Lui si agitava nel corridoio davanti alla stanza, in attesa del verdetto del destino, finché le porte si spalancarono… Il cane l’aveva fatta uscire dal coma.

La famiglia Leskov non era stata fortunata per molto tempo. Per anni non avevano avuto figli. Olga Sergeevna, poverina, aveva provato di tutto: aveva visitato decine di cliniche, era stata in monasteri, aveva viaggiato per luoghi sacri, aveva persino acquistato un viaggio a Gerusalemme. Suo marito Pëtr era sempre al suo fianco — come un vero cavaliere, l’accompagnava ovunque, ma tutti gli sforzi erano stati vani.

Decisero allora che potevano diventare genitori di altri bambini. Preso questa decisione, la coppia iniziò a prepararsi per un viaggio nella regione vicina — dove si trovava un orfanotrofio. Volevano adottare subito due bambine. Pieni di speranza, stavano preparando le valigie, quando accadde qualcosa di inaspettato: Olga fu improvvisamente colta da nausea a causa dell’odore delle cotolette che stava appena confezionando.

Il viaggio dovette essere rimandato. Invece di partire, si recarono alla clinica. E lì li attendeva una vera sorpresa — il medico comunicò che Olga era incinta! Alla sedicesima settimana! Pëtr quasi saltava dalla gioia — la notizia lo aveva semplicemente sconvolto. Alla reception stavano per chiamare la sicurezza, perché involontariamente faceva cadere i dépliant dai tavoli, come se stesse spargendo rose.
Reverso Context

Da quel giorno, la vita della famiglia cambiò radicalmente. Pëtr divenne quasi ossessionato dalla salute della moglie. Correva per tutto il supermercato, controllava la composizione dei prodotti, acquistava solo cibi naturali ed ecologici. E come no! Sua moglie era un’insegnante con un’istruzione superiore e vent’anni di esperienza!
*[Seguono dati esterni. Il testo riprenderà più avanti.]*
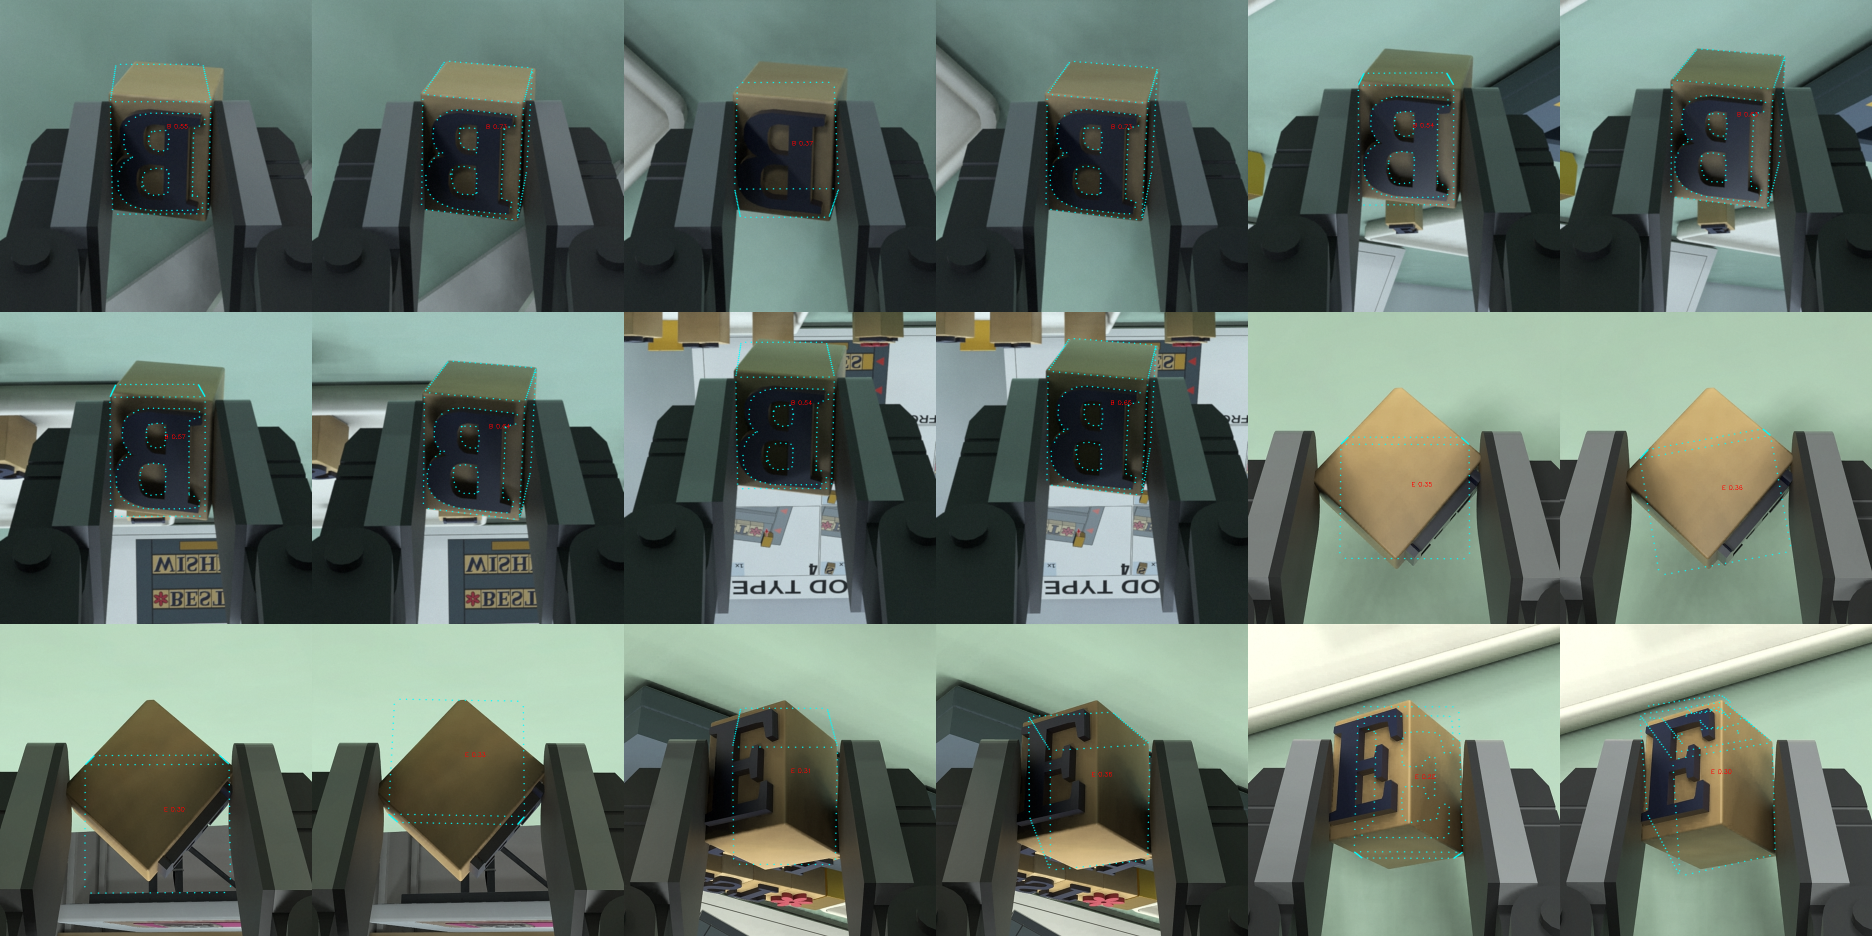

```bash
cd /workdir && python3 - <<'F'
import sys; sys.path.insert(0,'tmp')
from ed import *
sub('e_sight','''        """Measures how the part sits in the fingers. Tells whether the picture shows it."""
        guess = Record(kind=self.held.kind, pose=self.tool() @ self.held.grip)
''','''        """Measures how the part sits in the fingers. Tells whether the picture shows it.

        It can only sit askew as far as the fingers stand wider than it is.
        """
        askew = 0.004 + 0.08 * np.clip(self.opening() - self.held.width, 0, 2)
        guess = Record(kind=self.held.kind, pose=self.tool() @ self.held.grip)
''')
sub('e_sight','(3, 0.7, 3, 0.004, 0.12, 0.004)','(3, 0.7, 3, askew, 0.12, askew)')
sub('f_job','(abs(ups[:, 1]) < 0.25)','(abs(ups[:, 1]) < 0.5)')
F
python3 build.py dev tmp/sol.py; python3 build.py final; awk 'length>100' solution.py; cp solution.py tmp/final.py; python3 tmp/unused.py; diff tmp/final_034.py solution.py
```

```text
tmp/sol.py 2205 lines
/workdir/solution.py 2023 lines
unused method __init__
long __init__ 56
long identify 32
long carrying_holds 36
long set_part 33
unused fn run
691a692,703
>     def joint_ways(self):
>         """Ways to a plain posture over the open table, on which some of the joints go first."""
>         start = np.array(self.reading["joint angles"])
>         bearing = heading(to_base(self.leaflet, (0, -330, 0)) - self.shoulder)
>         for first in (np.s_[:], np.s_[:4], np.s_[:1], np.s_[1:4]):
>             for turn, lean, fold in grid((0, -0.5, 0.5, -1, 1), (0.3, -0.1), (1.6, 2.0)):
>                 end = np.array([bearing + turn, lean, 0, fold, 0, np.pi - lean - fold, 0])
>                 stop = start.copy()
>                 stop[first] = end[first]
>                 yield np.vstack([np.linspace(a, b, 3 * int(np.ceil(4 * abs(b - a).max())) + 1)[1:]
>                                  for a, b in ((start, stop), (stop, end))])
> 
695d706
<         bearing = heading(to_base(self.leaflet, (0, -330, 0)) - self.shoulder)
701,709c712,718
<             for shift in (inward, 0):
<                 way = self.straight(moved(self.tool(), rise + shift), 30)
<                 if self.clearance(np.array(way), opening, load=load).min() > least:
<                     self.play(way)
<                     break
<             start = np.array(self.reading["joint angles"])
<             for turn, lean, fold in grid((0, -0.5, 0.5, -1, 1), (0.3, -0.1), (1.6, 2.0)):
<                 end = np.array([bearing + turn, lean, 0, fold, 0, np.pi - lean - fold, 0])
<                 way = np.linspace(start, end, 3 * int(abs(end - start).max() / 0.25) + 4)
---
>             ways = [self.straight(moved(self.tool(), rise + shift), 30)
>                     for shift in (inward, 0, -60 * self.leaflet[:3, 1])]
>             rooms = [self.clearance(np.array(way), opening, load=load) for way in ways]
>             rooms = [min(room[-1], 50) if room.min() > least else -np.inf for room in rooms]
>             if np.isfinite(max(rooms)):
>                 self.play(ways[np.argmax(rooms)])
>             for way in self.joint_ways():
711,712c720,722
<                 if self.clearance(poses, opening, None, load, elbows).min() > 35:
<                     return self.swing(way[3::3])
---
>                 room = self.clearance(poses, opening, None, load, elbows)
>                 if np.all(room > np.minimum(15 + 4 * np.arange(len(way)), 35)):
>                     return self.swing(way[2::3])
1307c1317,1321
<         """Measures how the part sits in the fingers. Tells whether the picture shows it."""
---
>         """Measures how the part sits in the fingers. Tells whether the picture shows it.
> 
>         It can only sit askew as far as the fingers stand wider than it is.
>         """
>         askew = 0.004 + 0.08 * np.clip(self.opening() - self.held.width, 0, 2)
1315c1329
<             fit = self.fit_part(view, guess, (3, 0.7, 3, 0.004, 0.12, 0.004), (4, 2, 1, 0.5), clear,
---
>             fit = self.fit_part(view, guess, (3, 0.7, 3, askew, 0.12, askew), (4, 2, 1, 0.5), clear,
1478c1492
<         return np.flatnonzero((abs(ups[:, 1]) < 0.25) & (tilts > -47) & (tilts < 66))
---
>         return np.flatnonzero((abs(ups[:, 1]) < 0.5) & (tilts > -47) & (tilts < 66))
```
Dopo alcune settimane, arrivò un’altra gioia — l’ecografia mostrò che aspettavano dei gemelli! La gravidanza non fu semplice, a causa dell’età, e Olga trascorse la maggior parte del tempo a letto. Ma tutto non fu vano — al momento giusto nacquero due adorabili gemelle.

I genitori diedero loro i nomi delle nonne — Katja e Anja. Le bambine crescevano sane, tranquille, senza dare problemi. Fin da piccole si distinguevano per uno sviluppo superiore alla media. I genitori erano orgogliosi di ogni loro successo.

Nonostante la somiglianza esteriore, i caratteri delle sorelle erano diversi. Katja — energica, attiva, praticava nuoto, aveva ottenuto una qualifica adulta. Le persone erano attratte da lei, soprattutto il sesso opposto. Andrej, il suo fidanzato, conquistò il cuore della ragazza con sincerità e sicurezza. Si capirono subito, iniziarono a frequentarsi e poi informarono le famiglie del fidanzamento.

Anja, invece, era completamente diversa. Casalinga, amante dei libri e della natura, preferiva la solitudine. Non cercava di fare amicizia, accontentandosi della compagnia della famiglia e della sorella amata. La sua passione era la cucina — con ingredienti semplici creava veri capolavori gastronomici. La sorella scherzava:

— Dimmi, come fai a mangiare e mantenere la linea?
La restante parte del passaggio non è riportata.